We can not say that chess engines are bad programmed ^^
Well, I think most engines don't like the sicilian that much. And the chess.com analysis isn't exactly the most accurate thing ever.
I've had something like this happen before.
lol bishop is the only promotion that wouldn't work there.
The Sicilian has NO refutation, only too much theory. Eric Fleet sounds like an idiot.
And with all due respect, if you couldn't tell the post had ten pounds of sarcasm in it...
In order for you to believe my post was serious, you would have to belive
1) I think I have a refutation for the Sicilian
2) I am writing a book about it
3) chess.com is spying on my book writing activities
4) class players can beat Grandmasters
And the usual criticism I hear from Europeans is that Americans don't get humor...

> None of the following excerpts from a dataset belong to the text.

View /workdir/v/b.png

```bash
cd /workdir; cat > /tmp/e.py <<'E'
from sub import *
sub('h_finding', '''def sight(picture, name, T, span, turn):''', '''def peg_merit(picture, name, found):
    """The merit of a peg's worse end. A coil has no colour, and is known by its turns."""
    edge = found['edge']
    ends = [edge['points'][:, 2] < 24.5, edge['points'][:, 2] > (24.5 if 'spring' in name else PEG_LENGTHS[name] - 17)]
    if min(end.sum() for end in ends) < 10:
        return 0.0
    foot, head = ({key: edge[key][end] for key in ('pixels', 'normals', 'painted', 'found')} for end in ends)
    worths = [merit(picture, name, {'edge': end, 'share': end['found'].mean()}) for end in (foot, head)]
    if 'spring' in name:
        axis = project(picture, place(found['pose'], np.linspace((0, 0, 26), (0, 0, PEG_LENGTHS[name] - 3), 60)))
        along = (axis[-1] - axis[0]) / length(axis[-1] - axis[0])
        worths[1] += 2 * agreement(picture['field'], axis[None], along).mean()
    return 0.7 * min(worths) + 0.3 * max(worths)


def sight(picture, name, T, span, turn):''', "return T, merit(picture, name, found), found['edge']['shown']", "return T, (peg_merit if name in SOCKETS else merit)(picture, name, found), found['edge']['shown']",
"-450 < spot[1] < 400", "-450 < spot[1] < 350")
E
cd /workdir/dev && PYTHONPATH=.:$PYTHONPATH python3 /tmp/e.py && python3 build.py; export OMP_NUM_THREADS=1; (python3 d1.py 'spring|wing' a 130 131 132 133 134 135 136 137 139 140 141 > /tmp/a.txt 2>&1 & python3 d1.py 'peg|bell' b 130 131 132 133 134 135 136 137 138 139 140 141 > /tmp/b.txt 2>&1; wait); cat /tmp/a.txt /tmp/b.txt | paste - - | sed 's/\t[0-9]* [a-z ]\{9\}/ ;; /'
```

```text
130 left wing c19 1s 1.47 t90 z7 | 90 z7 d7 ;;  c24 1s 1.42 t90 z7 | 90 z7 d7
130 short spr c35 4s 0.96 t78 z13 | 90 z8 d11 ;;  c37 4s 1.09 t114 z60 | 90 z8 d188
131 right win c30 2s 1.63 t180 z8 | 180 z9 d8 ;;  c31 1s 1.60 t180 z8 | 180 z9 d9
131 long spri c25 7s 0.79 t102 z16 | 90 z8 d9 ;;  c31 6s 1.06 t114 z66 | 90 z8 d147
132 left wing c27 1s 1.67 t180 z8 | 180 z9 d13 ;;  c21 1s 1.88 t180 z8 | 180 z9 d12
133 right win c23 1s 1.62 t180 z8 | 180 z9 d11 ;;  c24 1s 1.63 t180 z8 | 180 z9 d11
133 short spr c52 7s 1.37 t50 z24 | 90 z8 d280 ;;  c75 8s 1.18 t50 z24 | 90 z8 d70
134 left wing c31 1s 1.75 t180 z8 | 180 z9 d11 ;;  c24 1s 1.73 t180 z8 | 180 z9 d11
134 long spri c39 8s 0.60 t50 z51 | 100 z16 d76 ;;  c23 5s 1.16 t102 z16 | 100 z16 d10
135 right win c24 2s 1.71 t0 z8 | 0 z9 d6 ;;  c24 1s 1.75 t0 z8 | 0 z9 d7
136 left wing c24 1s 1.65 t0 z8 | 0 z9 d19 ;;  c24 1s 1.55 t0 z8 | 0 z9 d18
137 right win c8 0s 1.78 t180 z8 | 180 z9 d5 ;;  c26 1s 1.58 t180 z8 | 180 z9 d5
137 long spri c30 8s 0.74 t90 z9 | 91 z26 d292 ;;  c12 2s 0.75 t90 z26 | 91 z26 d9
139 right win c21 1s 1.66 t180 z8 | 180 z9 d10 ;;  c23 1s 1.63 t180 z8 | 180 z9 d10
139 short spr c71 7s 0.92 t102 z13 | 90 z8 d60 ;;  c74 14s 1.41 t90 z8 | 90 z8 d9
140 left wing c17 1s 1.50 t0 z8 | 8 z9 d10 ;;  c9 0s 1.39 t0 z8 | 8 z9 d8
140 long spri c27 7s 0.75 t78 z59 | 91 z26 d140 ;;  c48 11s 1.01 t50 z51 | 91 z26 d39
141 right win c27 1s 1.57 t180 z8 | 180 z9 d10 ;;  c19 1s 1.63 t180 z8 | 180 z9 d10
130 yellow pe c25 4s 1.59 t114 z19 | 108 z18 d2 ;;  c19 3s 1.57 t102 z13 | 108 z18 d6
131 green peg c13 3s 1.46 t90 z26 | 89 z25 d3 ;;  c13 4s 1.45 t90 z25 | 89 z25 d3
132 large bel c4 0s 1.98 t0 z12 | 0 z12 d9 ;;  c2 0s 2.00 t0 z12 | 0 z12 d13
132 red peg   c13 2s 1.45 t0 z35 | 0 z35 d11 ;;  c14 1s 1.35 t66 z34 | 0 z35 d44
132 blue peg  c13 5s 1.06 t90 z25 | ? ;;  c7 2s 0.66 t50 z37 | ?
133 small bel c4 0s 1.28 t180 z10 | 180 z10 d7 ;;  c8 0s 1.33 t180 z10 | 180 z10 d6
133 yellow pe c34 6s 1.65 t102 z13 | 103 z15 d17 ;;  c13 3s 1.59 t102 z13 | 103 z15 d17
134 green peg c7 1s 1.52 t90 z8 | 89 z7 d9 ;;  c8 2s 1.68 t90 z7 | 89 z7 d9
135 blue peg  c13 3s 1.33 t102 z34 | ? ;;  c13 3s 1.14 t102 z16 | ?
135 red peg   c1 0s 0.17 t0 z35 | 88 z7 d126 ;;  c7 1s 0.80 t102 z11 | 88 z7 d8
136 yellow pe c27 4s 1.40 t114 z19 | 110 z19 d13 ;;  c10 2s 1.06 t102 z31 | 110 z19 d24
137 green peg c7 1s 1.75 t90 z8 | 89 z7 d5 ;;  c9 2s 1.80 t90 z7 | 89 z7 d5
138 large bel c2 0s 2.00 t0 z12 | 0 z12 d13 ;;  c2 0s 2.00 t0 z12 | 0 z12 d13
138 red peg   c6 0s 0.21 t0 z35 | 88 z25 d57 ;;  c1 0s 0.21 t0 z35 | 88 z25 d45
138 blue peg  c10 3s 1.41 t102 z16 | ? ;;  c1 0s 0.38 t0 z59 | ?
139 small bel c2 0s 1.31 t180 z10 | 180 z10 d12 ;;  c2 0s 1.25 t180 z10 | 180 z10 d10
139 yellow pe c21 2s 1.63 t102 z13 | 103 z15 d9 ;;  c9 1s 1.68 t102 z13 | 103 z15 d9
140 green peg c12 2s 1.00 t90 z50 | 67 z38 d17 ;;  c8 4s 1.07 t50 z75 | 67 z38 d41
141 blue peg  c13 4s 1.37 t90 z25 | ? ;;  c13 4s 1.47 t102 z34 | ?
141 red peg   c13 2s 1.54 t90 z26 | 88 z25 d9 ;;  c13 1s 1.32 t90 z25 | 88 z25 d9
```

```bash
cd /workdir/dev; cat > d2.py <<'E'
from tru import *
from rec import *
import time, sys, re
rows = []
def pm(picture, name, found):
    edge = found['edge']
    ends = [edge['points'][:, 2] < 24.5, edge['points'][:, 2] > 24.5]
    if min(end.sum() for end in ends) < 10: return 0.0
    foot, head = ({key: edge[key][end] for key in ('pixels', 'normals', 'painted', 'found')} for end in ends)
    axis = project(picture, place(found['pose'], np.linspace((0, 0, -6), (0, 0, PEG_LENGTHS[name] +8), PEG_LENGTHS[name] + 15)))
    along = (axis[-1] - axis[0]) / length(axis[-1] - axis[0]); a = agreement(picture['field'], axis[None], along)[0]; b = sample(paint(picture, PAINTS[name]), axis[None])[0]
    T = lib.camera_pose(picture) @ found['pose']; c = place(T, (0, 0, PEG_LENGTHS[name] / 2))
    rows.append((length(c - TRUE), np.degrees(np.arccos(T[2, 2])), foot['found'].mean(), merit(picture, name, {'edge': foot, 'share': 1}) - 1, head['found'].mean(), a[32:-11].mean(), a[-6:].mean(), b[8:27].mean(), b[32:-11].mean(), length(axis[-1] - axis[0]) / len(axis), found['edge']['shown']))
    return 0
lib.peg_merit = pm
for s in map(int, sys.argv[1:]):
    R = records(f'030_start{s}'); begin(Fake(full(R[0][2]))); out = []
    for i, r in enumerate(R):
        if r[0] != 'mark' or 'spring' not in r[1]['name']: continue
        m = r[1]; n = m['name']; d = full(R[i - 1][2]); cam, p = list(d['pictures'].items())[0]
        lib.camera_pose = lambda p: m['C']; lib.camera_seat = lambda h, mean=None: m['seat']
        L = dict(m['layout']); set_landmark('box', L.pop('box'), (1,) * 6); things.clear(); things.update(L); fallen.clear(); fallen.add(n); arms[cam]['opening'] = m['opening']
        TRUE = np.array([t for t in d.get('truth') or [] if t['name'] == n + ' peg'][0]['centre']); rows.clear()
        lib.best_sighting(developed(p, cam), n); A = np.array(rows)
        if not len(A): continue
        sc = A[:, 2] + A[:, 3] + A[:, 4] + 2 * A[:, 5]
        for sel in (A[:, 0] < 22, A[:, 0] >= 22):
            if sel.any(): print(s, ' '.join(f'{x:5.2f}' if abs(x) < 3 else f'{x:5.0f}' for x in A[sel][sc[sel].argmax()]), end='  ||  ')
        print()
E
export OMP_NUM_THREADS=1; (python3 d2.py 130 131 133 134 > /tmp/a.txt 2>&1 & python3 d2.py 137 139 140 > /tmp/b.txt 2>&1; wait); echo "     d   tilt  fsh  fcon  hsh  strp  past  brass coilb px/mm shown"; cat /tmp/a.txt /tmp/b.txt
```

They would also have to believe that you would title a book: "The Sicilian has been refuted"
I mean, why not something that sounds better, like, "refuting the sicilian" or something.
That might be more believable.
And "Why the caro-kann leads to a forced mate in 8", honestly, your titles are like 10 words long.
So, my other book title "Why Symetrical Pawn Openings Are Just Plain Bad and You Shouldn't Play Them Unless you Want to Look Like a Patzer and have People Laugh at You for the Rest of Your Life" might not be the best?